HMCの展示

2012年のSC12でもMicronは、HMCを動作させるデモを行っていたが、1個のHMCをテストボードに載せたもので、いかにも試作品という感じであった。しかし、2013年のC13ではサンプル出荷も始まったこともあり、HMCチップのウェハとHMCを採用した各社のボードを並べて大々的な展示を行っていた。

次の写真の手前はDRAMのウェハで、30nm、4GBと書かれている。このウェハは当然、Micron製と思われる。そして、後ろ側のウェハはIBM製のロジックチップのウェハで、32nmのSOIプロセスと書かれていた。また、IBMのプレスリリースでは、HMCはIBMのTSV技術を使って製造されていると書かれており、Micronのウェハを受け取って、IBMが加工し、自社で製造するロジックLSIと組み合わせてHMCを製造していると考えられる。
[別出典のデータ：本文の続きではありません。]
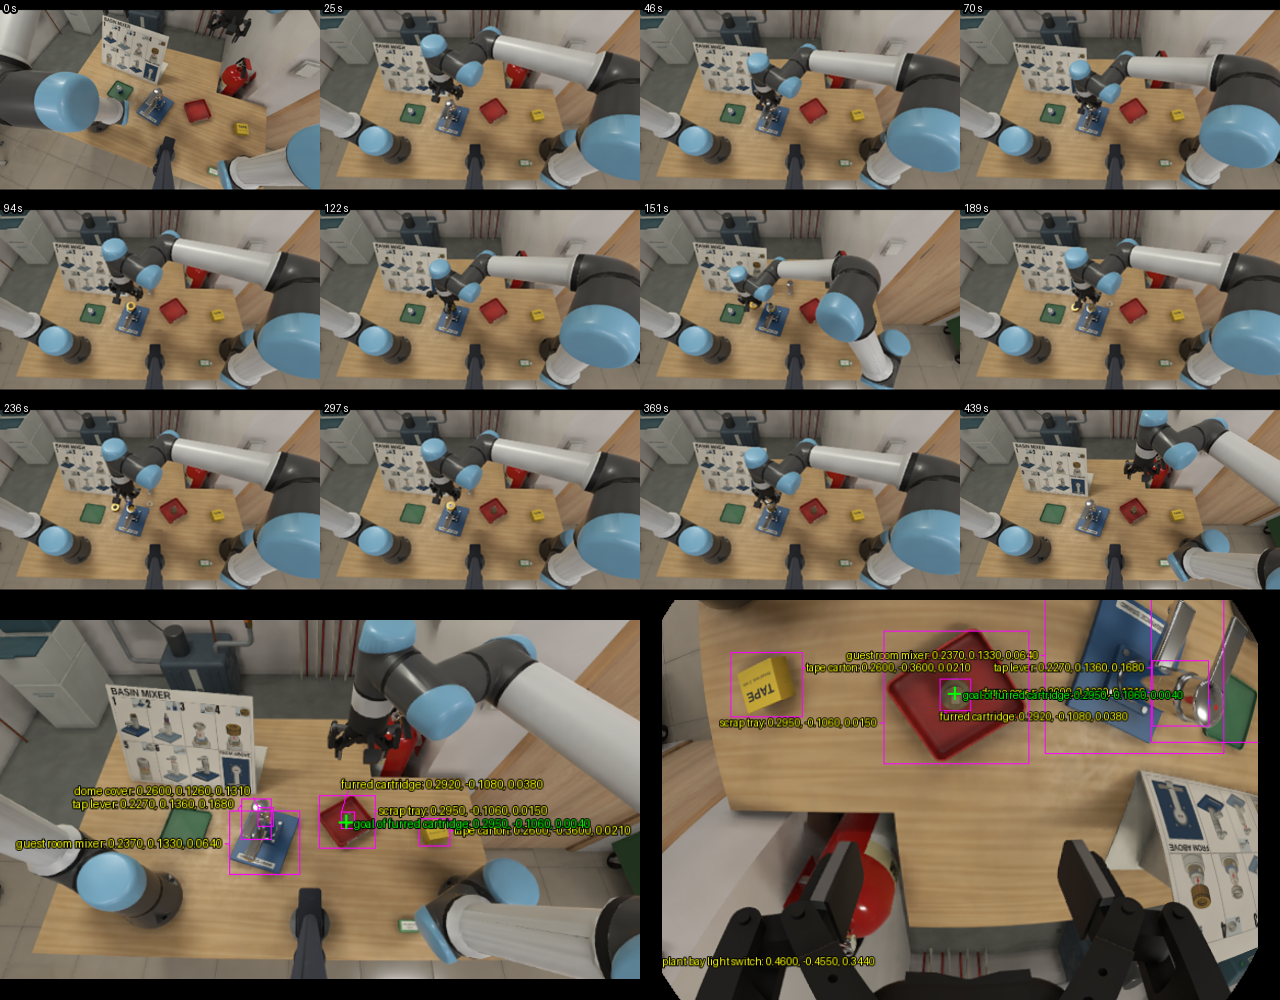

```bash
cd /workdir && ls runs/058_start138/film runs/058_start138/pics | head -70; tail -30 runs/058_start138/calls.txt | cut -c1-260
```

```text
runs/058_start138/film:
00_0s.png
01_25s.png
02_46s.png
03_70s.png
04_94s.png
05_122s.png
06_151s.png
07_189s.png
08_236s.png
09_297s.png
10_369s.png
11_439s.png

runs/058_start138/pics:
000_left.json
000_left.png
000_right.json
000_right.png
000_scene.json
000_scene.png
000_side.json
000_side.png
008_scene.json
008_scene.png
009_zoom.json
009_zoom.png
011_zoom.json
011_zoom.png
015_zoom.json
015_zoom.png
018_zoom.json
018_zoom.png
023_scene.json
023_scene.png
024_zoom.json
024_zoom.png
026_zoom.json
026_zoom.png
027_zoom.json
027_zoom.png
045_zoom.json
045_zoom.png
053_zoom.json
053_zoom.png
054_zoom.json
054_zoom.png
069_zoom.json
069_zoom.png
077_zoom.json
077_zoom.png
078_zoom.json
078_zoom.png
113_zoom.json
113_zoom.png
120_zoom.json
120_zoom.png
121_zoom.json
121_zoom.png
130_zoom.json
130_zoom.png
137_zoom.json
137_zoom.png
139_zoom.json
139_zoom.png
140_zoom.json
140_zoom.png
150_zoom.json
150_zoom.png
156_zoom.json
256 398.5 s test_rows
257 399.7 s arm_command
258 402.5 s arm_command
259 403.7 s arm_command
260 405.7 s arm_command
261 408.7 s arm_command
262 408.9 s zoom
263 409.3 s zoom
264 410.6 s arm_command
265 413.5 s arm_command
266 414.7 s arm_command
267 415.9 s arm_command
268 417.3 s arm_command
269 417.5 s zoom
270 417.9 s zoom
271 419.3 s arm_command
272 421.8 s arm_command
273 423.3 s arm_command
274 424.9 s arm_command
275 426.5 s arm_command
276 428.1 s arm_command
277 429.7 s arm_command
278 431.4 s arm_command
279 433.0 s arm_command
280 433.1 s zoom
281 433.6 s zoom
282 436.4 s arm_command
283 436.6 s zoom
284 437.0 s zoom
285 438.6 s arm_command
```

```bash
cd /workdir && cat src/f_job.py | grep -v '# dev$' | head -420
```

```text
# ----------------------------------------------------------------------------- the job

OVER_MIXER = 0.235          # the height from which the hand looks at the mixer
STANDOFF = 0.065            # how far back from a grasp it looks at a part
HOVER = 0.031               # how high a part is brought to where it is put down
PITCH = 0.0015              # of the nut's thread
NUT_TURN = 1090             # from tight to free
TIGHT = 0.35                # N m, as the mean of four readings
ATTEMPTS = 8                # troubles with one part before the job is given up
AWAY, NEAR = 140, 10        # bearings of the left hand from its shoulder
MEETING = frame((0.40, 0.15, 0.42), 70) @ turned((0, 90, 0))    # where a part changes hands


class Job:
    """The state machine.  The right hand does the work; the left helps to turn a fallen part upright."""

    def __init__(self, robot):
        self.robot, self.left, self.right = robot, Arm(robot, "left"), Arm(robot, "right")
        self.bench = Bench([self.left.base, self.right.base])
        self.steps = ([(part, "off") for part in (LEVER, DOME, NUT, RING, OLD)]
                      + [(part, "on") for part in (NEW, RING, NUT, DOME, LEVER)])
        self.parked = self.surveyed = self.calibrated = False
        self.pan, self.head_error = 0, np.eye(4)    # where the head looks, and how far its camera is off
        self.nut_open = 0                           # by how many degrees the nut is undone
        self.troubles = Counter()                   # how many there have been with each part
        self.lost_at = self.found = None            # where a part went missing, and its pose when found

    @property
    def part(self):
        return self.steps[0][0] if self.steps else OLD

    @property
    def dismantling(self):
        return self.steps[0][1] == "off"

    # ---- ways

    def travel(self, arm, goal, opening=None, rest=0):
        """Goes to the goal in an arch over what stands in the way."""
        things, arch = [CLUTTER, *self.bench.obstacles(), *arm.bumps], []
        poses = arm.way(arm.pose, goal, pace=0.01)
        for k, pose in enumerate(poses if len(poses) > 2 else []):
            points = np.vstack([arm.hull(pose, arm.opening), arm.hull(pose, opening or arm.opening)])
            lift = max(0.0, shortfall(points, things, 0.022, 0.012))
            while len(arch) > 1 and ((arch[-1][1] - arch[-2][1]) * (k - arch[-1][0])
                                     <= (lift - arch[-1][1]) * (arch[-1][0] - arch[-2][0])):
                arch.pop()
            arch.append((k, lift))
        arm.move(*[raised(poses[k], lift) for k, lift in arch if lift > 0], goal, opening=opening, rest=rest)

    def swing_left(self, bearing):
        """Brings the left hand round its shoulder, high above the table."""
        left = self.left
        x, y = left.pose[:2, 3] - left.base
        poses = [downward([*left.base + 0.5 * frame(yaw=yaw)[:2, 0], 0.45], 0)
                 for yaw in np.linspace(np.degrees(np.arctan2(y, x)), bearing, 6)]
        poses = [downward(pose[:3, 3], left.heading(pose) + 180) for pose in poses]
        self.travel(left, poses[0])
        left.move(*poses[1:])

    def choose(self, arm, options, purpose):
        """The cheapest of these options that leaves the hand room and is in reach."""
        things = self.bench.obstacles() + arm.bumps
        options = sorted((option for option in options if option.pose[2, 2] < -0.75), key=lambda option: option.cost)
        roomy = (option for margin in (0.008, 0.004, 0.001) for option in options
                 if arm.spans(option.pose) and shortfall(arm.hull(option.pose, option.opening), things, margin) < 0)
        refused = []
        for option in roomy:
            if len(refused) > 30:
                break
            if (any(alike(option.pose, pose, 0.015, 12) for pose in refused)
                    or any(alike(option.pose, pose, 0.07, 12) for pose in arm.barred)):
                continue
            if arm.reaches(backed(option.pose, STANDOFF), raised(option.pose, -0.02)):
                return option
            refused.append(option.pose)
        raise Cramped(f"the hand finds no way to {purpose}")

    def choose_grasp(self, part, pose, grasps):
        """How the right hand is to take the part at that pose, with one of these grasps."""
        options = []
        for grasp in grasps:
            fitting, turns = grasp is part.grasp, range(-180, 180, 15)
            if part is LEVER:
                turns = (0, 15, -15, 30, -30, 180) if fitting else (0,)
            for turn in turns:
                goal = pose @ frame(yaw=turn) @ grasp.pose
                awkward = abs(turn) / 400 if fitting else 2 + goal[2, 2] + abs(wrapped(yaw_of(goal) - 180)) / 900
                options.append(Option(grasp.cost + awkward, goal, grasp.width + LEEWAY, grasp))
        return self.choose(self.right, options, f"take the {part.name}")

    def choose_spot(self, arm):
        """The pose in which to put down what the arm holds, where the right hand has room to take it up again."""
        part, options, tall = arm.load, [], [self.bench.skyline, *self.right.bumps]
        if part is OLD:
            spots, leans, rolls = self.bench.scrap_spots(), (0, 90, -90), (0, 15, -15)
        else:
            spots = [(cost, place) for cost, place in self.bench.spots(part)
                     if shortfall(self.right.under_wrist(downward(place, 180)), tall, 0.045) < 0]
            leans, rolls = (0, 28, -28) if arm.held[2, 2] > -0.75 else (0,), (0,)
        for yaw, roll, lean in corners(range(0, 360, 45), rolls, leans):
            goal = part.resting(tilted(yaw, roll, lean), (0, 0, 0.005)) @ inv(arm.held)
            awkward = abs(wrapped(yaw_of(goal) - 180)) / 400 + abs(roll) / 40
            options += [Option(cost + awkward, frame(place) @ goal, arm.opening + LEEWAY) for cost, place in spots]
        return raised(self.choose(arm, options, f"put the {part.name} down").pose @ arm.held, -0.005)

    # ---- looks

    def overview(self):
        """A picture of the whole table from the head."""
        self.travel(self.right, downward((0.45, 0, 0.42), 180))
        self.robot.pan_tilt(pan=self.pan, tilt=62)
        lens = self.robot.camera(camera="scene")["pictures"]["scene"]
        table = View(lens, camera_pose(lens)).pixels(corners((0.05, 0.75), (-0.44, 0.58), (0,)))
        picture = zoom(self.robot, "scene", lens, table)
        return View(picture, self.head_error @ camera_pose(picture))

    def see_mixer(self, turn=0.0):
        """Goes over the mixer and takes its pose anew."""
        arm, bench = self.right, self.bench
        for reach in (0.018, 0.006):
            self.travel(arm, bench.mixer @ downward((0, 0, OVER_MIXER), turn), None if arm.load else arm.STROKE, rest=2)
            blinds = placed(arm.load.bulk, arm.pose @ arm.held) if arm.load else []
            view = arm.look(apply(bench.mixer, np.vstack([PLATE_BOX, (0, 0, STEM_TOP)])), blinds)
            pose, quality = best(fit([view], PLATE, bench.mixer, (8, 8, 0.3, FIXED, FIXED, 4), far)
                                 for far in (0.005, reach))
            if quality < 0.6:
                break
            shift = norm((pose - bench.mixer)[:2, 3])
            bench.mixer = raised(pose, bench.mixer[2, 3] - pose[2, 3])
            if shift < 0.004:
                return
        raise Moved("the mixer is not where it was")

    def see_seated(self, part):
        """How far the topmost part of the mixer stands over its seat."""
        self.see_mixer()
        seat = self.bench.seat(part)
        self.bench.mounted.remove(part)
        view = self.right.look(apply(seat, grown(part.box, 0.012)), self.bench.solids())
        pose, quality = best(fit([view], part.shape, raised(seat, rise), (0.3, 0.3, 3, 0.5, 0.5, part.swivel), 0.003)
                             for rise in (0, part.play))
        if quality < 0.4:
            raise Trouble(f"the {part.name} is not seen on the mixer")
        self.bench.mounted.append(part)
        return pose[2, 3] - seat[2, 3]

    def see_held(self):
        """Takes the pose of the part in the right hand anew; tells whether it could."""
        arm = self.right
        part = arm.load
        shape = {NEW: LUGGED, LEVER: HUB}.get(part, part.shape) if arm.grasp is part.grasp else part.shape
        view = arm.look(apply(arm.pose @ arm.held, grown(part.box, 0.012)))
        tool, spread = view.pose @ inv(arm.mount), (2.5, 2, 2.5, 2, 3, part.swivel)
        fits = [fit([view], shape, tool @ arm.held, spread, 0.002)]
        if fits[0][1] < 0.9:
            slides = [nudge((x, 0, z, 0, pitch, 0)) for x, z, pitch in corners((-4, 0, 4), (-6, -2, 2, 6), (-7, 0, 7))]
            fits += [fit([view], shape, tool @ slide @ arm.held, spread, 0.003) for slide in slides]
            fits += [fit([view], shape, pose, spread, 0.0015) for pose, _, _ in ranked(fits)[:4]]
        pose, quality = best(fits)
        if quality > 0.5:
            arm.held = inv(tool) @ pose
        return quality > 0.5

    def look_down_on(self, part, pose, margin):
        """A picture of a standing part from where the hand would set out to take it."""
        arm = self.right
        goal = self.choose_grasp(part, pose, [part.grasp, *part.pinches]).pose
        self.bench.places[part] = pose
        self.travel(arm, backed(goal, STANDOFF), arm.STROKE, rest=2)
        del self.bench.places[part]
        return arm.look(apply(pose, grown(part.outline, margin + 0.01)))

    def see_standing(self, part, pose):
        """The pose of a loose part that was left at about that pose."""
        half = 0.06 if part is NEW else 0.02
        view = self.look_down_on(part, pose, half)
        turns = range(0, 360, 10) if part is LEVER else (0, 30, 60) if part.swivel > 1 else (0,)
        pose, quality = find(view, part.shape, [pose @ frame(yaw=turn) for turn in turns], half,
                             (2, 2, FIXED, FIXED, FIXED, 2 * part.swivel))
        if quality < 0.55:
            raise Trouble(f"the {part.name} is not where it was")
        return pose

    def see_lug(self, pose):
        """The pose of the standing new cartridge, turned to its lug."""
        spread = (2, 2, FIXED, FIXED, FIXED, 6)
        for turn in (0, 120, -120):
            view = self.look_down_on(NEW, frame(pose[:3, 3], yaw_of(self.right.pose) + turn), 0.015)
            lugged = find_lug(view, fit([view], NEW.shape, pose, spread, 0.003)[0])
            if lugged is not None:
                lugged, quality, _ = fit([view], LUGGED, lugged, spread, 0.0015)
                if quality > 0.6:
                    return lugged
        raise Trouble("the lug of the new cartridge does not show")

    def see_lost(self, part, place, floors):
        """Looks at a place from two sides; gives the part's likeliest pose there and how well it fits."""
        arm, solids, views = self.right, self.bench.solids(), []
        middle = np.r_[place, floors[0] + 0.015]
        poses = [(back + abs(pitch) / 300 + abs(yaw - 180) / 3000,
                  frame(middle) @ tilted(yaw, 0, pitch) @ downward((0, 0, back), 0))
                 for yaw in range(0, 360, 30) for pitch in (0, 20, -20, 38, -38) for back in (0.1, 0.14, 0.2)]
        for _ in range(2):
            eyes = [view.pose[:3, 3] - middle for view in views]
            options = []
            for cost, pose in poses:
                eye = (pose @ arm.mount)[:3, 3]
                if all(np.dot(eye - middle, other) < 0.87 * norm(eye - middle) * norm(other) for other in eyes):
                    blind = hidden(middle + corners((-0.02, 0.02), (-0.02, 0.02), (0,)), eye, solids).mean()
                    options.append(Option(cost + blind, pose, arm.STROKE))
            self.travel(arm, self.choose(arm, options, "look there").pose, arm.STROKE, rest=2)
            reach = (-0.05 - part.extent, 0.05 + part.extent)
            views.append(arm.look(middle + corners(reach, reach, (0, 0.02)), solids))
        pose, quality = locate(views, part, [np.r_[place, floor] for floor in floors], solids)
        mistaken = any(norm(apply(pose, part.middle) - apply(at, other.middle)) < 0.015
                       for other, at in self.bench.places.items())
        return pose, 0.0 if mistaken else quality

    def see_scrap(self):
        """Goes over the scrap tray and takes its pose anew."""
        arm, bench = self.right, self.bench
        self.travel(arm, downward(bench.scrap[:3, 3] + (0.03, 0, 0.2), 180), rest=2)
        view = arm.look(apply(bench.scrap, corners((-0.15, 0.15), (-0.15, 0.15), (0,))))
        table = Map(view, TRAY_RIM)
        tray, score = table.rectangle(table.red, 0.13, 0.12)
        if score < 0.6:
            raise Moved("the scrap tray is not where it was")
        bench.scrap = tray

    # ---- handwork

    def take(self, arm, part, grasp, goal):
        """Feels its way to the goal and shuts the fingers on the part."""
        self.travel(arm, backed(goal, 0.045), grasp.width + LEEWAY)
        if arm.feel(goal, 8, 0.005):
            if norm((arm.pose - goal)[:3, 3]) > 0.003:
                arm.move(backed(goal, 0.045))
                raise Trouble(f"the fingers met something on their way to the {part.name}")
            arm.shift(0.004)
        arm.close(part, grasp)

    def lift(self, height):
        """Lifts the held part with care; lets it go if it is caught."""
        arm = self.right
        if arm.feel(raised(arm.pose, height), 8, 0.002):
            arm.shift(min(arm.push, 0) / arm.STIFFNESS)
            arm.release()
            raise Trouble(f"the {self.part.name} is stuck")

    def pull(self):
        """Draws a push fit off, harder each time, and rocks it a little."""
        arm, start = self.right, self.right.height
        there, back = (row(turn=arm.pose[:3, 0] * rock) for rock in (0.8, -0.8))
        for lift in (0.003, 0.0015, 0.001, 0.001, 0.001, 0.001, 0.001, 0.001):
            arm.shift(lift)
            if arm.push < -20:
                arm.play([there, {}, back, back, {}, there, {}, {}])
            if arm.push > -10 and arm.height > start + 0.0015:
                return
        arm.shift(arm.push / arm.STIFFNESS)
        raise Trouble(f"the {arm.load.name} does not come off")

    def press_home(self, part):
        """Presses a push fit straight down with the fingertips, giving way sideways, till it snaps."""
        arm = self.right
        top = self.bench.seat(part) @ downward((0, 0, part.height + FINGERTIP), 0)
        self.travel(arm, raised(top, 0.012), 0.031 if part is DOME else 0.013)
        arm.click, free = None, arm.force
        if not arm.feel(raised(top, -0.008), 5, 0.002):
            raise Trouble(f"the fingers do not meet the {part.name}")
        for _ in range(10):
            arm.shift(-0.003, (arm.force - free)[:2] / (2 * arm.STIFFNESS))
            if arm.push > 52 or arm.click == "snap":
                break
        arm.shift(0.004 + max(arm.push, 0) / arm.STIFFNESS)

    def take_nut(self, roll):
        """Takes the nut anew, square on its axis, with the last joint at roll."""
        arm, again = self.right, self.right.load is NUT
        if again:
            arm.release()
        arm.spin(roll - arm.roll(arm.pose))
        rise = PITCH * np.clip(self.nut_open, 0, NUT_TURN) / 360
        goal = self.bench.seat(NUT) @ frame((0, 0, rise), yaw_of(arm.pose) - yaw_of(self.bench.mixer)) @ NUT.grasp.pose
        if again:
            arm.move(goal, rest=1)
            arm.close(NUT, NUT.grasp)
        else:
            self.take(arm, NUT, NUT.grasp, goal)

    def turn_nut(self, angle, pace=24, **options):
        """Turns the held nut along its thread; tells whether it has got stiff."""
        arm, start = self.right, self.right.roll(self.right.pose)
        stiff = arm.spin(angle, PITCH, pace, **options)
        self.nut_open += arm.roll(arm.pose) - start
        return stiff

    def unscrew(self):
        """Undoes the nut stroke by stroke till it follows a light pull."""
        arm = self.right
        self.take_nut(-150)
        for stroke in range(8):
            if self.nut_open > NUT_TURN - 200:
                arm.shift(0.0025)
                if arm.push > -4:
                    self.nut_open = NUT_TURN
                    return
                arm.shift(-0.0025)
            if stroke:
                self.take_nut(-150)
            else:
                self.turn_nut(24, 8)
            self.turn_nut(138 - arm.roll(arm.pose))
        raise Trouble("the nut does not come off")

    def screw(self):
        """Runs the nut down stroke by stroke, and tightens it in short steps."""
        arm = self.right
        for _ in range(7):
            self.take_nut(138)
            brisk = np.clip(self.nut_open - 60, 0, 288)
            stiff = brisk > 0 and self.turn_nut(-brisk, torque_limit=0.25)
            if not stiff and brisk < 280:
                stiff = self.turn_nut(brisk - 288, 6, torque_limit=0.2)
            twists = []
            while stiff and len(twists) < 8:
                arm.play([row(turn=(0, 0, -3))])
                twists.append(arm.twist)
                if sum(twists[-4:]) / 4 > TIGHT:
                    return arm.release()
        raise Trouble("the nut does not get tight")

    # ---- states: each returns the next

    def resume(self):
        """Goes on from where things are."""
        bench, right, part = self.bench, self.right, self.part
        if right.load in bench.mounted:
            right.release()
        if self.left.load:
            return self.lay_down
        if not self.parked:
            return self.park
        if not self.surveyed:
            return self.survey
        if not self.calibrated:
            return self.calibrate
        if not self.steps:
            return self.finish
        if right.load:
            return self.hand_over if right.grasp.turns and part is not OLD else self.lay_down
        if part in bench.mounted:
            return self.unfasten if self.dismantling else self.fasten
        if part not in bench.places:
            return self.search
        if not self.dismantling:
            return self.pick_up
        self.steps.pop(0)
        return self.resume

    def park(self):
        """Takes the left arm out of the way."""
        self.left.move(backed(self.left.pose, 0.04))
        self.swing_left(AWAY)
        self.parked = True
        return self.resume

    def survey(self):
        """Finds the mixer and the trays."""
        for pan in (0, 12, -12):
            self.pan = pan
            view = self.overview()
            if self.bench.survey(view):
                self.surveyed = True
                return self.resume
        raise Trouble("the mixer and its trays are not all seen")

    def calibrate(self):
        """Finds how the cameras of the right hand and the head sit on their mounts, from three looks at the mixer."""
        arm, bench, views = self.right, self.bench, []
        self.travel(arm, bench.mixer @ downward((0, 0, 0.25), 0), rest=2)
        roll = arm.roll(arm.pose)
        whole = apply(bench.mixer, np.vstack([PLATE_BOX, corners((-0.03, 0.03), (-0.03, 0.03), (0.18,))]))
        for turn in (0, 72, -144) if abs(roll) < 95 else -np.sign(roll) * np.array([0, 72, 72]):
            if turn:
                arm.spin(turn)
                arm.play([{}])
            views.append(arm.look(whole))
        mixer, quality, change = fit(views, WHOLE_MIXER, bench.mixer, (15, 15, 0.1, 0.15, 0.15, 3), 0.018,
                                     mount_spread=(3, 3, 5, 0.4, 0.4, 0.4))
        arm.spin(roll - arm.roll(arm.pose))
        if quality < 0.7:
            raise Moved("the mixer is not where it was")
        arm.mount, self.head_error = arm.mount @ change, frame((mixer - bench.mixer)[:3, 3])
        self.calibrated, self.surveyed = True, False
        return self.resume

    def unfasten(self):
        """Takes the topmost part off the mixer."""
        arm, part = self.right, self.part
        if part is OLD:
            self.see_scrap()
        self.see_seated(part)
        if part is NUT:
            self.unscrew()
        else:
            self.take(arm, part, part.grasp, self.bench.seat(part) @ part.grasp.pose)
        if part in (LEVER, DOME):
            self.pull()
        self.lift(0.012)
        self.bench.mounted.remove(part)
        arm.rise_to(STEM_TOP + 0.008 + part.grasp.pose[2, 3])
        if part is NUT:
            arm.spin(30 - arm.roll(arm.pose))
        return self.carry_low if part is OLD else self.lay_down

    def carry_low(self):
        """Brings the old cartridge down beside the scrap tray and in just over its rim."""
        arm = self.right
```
HMCコンポーネントのウェハの展示。手前がDRAMのウェハで、後ろはIBM製のロジックチップのウェハ

展示されていたArira Designのボードは、AlteraのStratix V FPGAのHMC接続の評価用ボードで、Alteraから評価用として提供中とのことである。正式にHMC接続をサポートするのはArria 10 FPGAとなり、早期アクセスプログラムに参加している顧客にはすでに開発ツールが提供され、設計が行われていると述べられている。

Arira Designのボード。中央がHMC

左の写真はHMCが見えるが、実際はヒートシンクとファンが付く

Open SiliconのボードはXilinxのVertex-7 FPGAの評価用のボードと思われる。Xilinxは、Virtex-7 FPGAは10Gbpsと12.5GbpsのHMCのトランシーバをサポートすると謳っている。

Open-Siliconのボード

Pico ComputingのEX-800ボード 中央上端の黒いパッケージがHMC

Pico ComputingはPCI Expressのアドインカードのメーカーで、「EX-800」という製品は、Stratix V FPGAを4個とHMCを1個、そしてボードの外部とのインタフェースのPCI Gen3×16とStartix VへのPCI Gen3×8の4ポートの間を接続するスイッチ(中央下)を搭載したボードで、HMCの4つのリンクをそれぞれのStratix Vに接続している。160GB/sと従来の製品に比べて高メモリバンド幅で、メモリネックにならずにFPGAの並列処理能力が生かせるという製品である。説明パネルの下には小さい字で、Sandia国立研究所が開発費を出したと書いてあった。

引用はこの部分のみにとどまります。